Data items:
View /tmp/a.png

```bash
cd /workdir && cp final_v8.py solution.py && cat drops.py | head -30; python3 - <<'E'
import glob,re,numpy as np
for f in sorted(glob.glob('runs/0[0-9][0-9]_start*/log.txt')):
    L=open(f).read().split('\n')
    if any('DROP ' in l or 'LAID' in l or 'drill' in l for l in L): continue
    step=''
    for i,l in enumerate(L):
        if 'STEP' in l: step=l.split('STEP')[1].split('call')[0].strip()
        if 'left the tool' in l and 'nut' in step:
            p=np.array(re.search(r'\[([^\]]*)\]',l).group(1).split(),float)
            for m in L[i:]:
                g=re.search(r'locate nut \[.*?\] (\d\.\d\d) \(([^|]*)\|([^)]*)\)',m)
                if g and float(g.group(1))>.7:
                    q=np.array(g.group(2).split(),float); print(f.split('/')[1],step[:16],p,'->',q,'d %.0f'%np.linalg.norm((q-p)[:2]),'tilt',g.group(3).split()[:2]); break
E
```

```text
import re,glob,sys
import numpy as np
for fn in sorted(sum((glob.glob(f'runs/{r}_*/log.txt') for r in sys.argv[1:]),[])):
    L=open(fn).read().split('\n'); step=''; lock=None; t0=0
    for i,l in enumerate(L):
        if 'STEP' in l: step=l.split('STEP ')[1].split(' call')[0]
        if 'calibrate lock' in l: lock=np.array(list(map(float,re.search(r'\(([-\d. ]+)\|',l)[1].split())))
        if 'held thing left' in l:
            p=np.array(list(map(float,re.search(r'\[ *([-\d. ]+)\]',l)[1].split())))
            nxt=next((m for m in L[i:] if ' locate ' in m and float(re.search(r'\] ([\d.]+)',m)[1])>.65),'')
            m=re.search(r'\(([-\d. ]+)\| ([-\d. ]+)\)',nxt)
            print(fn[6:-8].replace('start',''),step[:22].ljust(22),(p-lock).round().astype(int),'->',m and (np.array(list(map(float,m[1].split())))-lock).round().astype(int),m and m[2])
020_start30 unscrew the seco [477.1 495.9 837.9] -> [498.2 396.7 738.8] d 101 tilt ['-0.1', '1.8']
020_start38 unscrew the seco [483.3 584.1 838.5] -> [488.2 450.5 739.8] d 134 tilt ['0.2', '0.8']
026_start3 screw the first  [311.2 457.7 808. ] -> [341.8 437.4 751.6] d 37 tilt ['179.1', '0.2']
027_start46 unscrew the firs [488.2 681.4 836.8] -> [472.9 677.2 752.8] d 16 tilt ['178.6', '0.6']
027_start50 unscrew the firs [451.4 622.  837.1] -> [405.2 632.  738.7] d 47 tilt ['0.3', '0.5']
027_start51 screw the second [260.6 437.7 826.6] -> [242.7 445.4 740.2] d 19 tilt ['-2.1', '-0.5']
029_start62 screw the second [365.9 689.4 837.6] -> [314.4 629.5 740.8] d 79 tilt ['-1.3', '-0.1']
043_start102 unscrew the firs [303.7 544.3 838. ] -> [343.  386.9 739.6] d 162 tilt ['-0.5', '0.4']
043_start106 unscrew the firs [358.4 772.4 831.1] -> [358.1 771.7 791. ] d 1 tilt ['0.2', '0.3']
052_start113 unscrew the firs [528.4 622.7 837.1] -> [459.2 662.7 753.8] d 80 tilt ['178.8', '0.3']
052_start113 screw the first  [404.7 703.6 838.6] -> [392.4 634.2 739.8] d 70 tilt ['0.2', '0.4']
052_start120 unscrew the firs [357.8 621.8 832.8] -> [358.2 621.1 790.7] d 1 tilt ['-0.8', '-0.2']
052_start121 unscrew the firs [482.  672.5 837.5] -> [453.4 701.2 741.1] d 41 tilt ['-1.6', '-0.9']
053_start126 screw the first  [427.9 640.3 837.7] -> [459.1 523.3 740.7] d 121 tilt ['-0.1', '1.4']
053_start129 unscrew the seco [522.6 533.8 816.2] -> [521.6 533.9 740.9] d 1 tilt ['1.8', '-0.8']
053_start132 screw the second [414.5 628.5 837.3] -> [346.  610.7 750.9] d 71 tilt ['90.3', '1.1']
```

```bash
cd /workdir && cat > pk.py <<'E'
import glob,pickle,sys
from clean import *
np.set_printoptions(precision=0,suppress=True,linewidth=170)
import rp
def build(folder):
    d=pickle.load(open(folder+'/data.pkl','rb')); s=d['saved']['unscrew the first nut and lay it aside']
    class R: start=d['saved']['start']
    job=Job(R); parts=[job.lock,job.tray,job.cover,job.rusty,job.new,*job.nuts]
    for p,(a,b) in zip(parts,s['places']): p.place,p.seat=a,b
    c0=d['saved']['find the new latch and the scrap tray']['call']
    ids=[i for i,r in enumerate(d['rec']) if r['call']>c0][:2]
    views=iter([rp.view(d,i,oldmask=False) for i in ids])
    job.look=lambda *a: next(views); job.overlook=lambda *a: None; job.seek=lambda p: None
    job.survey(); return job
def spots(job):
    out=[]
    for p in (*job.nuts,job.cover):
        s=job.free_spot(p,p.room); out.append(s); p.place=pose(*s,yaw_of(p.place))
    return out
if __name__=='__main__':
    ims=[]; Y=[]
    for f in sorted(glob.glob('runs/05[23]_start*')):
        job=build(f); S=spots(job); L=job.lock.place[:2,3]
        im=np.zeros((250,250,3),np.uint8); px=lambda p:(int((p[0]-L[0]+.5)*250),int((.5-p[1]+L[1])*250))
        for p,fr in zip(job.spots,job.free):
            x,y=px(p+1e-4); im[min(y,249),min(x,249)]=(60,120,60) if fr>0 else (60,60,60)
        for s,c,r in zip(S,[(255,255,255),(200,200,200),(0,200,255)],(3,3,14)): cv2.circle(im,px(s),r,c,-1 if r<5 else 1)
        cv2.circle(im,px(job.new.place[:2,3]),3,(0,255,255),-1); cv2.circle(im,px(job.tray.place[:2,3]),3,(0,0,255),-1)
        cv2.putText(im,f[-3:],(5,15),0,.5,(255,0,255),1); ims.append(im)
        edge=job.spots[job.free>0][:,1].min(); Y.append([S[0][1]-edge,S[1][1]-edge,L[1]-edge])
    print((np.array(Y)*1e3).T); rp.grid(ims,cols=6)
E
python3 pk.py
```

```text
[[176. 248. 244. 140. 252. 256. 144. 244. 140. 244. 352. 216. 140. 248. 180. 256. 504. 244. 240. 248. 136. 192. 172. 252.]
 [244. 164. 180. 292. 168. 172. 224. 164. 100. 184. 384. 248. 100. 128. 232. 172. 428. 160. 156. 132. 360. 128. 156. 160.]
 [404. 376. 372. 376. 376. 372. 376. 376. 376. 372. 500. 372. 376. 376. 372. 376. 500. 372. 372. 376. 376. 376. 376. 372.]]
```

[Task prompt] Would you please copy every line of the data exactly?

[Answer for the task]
View /tmp/a.png

```bash
cd /workdir && cp final_v8.py solution.py && cat drops.py | head -30; python3 - <<'E'
import glob,re,numpy as np
for f in sorted(glob.glob('runs/0[0-9][0-9]_start*/log.txt')):
    L=open(f).read().split('\n')
    if any('DROP ' in l or 'LAID' in l or 'drill' in l for l in L): continue
    step=''
    for i,l in enumerate(L):
        if 'STEP' in l: step=l.split('STEP')[1].split('call')[0].strip()
        if 'left the tool' in l and 'nut' in step:
            p=np.array(re.search(r'\[([^\]]*)\]',l).group(1).split(),float)
            for m in L[i:]:
                g=re.search(r'locate nut \[.*?\] (\d\.\d\d) \(([^|]*)\|([^)]*)\)',m)
                if g and float(g.group(1))>.7:
                    q=np.array(g.group(2).split(),float); print(f.split('/')[1],step[:16],p,'->',q,'d %.0f'%np.linalg.norm((q-p)[:2]),'tilt',g.group(3).split()[:2]); break
E
```

```text
import re,glob,sys
import numpy as np
for fn in sorted(sum((glob.glob(f'runs/{r}_*/log.txt') for r in sys.argv[1:]),[])):
    L=open(fn).read().split('\n'); step=''; lock=None; t0=0
    for i,l in enumerate(L):
        if 'STEP' in l: step=l.split('STEP ')[1].split(' call')[0]
        if 'calibrate lock' in l: lock=np.array(list(map(float,re.search(r'\(([-\d. ]+)\|',l)[1].split())))
        if 'held thing left' in l:
            p=np.array(list(map(float,re.search(r'\[ *([-\d. ]+)\]',l)[1].split())))
            nxt=next((m for m in L[i:] if ' locate ' in m and float(re.search(r'\] ([\d.]+)',m)[1])>.65),'')
            m=re.search(r'\(([-\d. ]+)\| ([-\d. ]+)\)',nxt)
            print(fn[6:-8].replace('start',''),step[:22].ljust(22),(p-lock).round().astype(int),'->',m and (np.array(list(map(float,m[1].split())))-lock).round().astype(int),m and m[2])
020_start30 unscrew the seco [477.1 495.9 837.9] -> [498.2 396.7 738.8] d 101 tilt ['-0.1', '1.8']
020_start38 unscrew the seco [483.3 584.1 838.5] -> [488.2 450.5 739.8] d 134 tilt ['0.2', '0.8']
026_start3 screw the first  [311.2 457.7 808. ] -> [341.8 437.4 751.6] d 37 tilt ['179.1', '0.2']
027_start46 unscrew the firs [488.2 681.4 836.8] -> [472.9 677.2 752.8] d 16 tilt ['178.6', '0.6']
027_start50 unscrew the firs [451.4 622.  837.1] -> [405.2 632.  738.7] d 47 tilt ['0.3', '0.5']
027_start51 screw the second [260.6 437.7 826.6] -> [242.7 445.4 740.2] d 19 tilt ['-2.1', '-0.5']
029_start62 screw the second [365.9 689.4 837.6] -> [314.4 629.5 740.8] d 79 tilt ['-1.3', '-0.1']
043_start102 unscrew the firs [303.7 544.3 838. ] -> [343.  386.9 739.6] d 162 tilt ['-0.5', '0.4']
043_start106 unscrew the firs [358.4 772.4 831.1] -> [358.1 771.7 791. ] d 1 tilt ['0.2', '0.3']
052_start113 unscrew the firs [528.4 622.7 837.1] -> [459.2 662.7 753.8] d 80 tilt ['178.8', '0.3']
052_start113 screw the first  [404.7 703.6 838.6] -> [392.4 634.2 739.8] d 70 tilt ['0.2', '0.4']
052_start120 unscrew the firs [357.8 621.8 832.8] -> [358.2 621.1 790.7] d 1 tilt ['-0.8', '-0.2']
052_start121 unscrew the firs [482.  672.5 837.5] -> [453.4 701.2 741.1] d 41 tilt ['-1.6', '-0.9']
053_start126 screw the first  [427.9 640.3 837.7] -> [459.1 523.3 740.7] d 121 tilt ['-0.1', '1.4']
053_start129 unscrew the seco [522.6 533.8 816.2] -> [521.6 533.9 740.9] d 1 tilt ['1.8', '-0.8']
053_start132 screw the second [414.5 628.5 837.3] -> [346.  610.7 750.9] d 71 tilt ['90.3', '1.1']
```

```bash
cd /workdir && cat > pk.py <<'E'
import glob,pickle,sys
from clean import *
np.set_printoptions(precision=0,suppress=True,linewidth=170)
import rp
def build(folder):
    d=pickle.load(open(folder+'/data.pkl','rb')); s=d['saved']['unscrew the first nut and lay it aside']
    class R: start=d['saved']['start']
    job=Job(R); parts=[job.lock,job.tray,job.cover,job.rusty,job.new,*job.nuts]
    for p,(a,b) in zip(parts,s['places']): p.place,p.seat=a,b
    c0=d['saved']['find the new latch and the scrap tray']['call']
    ids=[i for i,r in enumerate(d['rec']) if r['call']>c0][:2]
    views=iter([rp.view(d,i,oldmask=False) for i in ids])
    job.look=lambda *a: next(views); job.overlook=lambda *a: None; job.seek=lambda p: None
    job.survey(); return job
def spots(job):
    out=[]
    for p in (*job.nuts,job.cover):
        s=job.free_spot(p,p.room); out.append(s); p.place=pose(*s,yaw_of(p.place))
    return out
if __name__=='__main__':
    ims=[]; Y=[]
    for f in sorted(glob.glob('runs/05[23]_start*')):
        job=build(f); S=spots(job); L=job.lock.place[:2,3]
        im=np.zeros((250,250,3),np.uint8); px=lambda p:(int((p[0]-L[0]+.5)*250),int((.5-p[1]+L[1])*250))
        for p,fr in zip(job.spots,job.free):
            x,y=px(p+1e-4); im[min(y,249),min(x,249)]=(60,120,60) if fr>0 else (60,60,60)
        for s,c,r in zip(S,[(255,255,255),(200,200,200),(0,200,255)],(3,3,14)): cv2.circle(im,px(s),r,c,-1 if r<5 else 1)
        cv2.circle(im,px(job.new.place[:2,3]),3,(0,255,255),-1); cv2.circle(im,px(job.tray.place[:2,3]),3,(0,0,255),-1)
        cv2.putText(im,f[-3:],(5,15),0,.5,(255,0,255),1); ims.append(im)
        edge=job.spots[job.free>0][:,1].min(); Y.append([S[0][1]-edge,S[1][1]-edge,L[1]-edge])
    print((np.array(Y)*1e3).T); rp.grid(ims,cols=6)
E
python3 pk.py
```

```text
[[176. 248. 244. 140. 252. 256. 144. 244. 140. 244. 352. 216. 140. 248. 180. 256. 504. 244. 240. 248. 136. 192. 172. 252.]
 [244. 164. 180. 292. 168. 172. 224. 164. 100. 184. 384. 248. 100. 128. 232. 172. 428. 160. 156. 132. 360. 128. 156. 160.]
 [404. 376. 372. 376. 376. 372. 376. 376. 376. 372. 500. 372. 376. 376. 372. 376. 500. 372. 372. 376. 376. 376. 376. 372.]]
```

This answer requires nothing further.